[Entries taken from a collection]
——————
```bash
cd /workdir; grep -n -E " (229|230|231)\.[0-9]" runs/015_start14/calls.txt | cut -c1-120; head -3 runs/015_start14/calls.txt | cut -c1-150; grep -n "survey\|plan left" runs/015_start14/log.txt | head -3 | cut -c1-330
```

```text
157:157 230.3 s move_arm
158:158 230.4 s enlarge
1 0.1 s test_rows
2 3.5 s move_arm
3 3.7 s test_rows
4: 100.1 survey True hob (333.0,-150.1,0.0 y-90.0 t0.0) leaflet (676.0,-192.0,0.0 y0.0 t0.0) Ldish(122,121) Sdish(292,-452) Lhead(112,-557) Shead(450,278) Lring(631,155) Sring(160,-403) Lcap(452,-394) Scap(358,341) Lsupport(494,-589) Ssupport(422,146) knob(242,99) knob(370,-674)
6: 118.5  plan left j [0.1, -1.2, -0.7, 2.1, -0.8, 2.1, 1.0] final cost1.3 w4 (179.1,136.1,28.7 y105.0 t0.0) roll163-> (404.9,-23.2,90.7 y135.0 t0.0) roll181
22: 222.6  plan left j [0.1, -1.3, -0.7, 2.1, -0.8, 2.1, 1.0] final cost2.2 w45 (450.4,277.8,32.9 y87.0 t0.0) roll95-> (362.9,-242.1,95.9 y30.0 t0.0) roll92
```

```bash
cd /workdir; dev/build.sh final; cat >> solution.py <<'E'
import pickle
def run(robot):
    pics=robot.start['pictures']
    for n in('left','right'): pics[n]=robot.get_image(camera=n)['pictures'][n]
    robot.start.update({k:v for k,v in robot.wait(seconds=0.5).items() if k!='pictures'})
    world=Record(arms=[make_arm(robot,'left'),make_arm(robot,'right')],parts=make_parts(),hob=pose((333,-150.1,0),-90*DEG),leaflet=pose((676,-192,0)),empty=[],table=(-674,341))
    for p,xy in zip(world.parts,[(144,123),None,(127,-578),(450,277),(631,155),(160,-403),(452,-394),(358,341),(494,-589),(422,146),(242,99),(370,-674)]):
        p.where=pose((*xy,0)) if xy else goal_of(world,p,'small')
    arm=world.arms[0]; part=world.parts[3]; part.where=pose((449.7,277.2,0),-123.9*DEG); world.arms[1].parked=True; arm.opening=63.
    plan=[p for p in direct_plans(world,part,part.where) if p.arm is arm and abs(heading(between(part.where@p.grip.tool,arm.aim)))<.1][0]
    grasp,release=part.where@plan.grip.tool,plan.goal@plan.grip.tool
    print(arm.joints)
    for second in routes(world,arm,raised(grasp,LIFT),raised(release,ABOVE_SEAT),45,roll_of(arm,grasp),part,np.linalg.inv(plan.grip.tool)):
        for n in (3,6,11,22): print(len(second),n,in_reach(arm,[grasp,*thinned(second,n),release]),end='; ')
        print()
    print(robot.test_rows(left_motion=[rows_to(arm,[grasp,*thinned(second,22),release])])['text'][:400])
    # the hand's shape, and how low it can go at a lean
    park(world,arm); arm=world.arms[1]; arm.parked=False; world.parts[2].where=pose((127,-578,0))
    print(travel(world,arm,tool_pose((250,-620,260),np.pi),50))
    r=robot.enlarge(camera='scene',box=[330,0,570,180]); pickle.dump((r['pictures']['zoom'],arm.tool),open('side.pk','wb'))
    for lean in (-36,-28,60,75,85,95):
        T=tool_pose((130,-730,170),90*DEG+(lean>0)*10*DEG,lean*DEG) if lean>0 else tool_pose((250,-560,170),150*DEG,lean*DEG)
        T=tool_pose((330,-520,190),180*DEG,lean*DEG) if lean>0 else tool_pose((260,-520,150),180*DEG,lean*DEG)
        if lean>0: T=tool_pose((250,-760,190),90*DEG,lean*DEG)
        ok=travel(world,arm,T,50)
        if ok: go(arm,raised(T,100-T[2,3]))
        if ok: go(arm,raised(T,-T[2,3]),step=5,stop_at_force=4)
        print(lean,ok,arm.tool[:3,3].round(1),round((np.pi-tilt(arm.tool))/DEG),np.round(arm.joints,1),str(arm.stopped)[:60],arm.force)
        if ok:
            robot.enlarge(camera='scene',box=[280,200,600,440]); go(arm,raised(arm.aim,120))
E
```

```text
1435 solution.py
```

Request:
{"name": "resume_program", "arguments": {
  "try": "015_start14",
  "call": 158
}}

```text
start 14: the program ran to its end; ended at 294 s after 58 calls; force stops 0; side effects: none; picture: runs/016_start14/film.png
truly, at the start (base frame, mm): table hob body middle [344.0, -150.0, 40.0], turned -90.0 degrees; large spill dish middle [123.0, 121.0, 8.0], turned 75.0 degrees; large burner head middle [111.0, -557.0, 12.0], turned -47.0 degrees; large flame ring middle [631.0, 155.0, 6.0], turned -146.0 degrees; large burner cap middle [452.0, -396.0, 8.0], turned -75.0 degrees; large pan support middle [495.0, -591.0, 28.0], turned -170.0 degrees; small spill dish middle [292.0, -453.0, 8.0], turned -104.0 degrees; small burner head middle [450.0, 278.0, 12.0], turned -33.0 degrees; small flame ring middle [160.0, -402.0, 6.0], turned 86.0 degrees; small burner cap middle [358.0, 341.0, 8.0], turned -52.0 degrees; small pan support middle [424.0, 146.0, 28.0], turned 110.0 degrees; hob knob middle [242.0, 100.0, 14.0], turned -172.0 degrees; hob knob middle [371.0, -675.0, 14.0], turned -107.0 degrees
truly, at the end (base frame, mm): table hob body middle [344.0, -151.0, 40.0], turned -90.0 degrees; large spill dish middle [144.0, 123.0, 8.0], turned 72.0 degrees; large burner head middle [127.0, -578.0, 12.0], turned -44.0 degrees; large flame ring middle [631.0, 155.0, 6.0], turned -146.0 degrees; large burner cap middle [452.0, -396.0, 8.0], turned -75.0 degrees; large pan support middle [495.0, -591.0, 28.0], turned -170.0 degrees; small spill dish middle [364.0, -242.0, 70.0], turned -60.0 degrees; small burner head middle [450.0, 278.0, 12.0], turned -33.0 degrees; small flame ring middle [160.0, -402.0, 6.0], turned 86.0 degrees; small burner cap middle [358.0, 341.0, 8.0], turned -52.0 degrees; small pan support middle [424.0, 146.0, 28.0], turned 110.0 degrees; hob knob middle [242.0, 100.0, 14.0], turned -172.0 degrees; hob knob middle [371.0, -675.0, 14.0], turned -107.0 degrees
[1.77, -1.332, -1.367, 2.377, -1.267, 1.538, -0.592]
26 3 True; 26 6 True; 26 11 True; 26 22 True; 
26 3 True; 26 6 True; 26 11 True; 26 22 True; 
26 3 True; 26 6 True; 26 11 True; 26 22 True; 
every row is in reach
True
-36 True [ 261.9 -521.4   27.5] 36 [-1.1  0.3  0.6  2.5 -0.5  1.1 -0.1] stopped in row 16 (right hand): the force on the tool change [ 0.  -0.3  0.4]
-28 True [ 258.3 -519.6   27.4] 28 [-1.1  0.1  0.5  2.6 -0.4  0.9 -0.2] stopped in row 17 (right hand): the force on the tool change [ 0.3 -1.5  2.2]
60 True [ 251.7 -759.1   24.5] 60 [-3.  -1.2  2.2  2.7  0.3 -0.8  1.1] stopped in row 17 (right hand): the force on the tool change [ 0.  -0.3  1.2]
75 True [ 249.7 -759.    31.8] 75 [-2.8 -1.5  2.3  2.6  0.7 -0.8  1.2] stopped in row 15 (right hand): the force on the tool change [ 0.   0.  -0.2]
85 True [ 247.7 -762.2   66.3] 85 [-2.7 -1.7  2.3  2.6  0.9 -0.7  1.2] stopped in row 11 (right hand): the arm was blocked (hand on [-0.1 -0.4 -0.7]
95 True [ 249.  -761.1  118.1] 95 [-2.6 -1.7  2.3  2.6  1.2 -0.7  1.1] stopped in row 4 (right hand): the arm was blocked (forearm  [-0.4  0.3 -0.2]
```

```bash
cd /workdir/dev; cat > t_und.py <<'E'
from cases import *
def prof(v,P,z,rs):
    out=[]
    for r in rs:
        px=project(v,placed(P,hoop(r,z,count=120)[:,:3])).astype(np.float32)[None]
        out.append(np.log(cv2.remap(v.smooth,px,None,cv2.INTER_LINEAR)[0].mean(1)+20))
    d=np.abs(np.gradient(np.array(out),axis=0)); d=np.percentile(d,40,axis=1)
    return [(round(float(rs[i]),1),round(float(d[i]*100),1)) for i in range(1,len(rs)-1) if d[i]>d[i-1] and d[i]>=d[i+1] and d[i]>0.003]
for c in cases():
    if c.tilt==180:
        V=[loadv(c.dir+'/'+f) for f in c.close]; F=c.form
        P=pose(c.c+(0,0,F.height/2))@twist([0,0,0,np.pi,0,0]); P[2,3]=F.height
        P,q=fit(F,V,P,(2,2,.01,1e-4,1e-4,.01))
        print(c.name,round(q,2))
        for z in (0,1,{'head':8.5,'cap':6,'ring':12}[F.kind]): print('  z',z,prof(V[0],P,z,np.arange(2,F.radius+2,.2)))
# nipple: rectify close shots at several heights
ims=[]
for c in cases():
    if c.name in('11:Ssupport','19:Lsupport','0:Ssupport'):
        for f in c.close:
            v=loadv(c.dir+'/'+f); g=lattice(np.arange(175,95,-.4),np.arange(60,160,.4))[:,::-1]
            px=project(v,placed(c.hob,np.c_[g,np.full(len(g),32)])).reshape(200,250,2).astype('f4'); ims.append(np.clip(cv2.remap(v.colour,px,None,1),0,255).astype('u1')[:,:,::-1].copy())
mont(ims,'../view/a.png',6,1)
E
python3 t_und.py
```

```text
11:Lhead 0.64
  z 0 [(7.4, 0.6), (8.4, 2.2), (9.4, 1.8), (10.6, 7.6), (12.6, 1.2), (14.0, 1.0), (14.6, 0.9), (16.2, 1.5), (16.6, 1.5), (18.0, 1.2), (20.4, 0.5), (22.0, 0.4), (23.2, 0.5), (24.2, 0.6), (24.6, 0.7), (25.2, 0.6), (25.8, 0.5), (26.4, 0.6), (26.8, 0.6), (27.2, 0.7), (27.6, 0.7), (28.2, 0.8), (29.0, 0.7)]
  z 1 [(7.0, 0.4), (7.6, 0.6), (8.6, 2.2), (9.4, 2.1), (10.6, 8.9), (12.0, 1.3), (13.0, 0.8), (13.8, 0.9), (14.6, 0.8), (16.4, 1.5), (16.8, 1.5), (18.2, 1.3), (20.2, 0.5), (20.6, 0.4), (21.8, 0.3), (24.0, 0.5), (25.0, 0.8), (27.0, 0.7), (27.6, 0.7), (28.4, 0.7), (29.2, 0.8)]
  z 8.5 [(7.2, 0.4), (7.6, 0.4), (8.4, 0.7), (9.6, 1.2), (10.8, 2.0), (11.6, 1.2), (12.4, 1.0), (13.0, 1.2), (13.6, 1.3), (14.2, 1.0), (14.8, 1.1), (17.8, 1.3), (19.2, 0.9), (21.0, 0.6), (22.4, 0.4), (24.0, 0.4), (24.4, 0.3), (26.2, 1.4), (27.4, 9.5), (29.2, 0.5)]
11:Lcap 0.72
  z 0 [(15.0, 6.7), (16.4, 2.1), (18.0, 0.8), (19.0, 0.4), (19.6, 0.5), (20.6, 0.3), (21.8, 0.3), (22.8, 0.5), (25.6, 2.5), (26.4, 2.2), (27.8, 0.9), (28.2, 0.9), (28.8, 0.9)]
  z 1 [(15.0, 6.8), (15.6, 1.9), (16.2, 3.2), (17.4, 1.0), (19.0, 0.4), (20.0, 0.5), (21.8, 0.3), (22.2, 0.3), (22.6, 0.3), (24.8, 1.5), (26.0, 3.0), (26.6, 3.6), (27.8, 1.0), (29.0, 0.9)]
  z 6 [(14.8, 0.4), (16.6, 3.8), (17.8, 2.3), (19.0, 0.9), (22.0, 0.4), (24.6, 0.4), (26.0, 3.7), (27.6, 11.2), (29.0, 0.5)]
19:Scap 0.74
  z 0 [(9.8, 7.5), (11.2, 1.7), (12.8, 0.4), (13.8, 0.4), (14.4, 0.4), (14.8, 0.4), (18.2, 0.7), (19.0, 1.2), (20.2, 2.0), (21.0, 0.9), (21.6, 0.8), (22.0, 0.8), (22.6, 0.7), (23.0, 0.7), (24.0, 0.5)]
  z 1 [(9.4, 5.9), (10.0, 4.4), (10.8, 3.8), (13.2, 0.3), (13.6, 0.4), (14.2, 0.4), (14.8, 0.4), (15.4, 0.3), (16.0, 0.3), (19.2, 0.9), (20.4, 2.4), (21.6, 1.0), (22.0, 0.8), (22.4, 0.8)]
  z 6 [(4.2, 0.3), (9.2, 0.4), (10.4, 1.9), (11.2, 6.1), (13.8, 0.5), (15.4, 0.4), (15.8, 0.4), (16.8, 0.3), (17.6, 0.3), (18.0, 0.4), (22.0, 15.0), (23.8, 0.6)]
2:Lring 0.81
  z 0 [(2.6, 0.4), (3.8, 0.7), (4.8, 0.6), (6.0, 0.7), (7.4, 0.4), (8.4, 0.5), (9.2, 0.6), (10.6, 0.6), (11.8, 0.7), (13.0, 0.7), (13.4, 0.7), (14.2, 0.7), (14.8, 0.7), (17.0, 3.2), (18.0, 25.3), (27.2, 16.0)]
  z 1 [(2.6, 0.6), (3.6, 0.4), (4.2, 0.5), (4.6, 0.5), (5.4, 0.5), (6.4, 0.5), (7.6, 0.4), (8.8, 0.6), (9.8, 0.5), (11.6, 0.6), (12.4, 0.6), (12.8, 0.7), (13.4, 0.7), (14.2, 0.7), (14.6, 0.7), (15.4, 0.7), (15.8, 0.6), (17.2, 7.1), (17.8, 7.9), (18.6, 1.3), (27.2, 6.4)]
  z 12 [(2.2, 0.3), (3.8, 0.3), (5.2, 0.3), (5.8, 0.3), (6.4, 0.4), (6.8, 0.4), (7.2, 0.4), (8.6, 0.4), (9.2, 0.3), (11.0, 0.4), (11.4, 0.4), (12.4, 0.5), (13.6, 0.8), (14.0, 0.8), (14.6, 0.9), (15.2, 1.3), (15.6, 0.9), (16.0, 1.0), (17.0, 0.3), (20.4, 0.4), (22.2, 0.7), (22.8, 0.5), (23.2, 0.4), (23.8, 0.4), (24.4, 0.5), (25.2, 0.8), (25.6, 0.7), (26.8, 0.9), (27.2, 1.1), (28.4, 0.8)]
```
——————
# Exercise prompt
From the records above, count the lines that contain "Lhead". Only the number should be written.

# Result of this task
2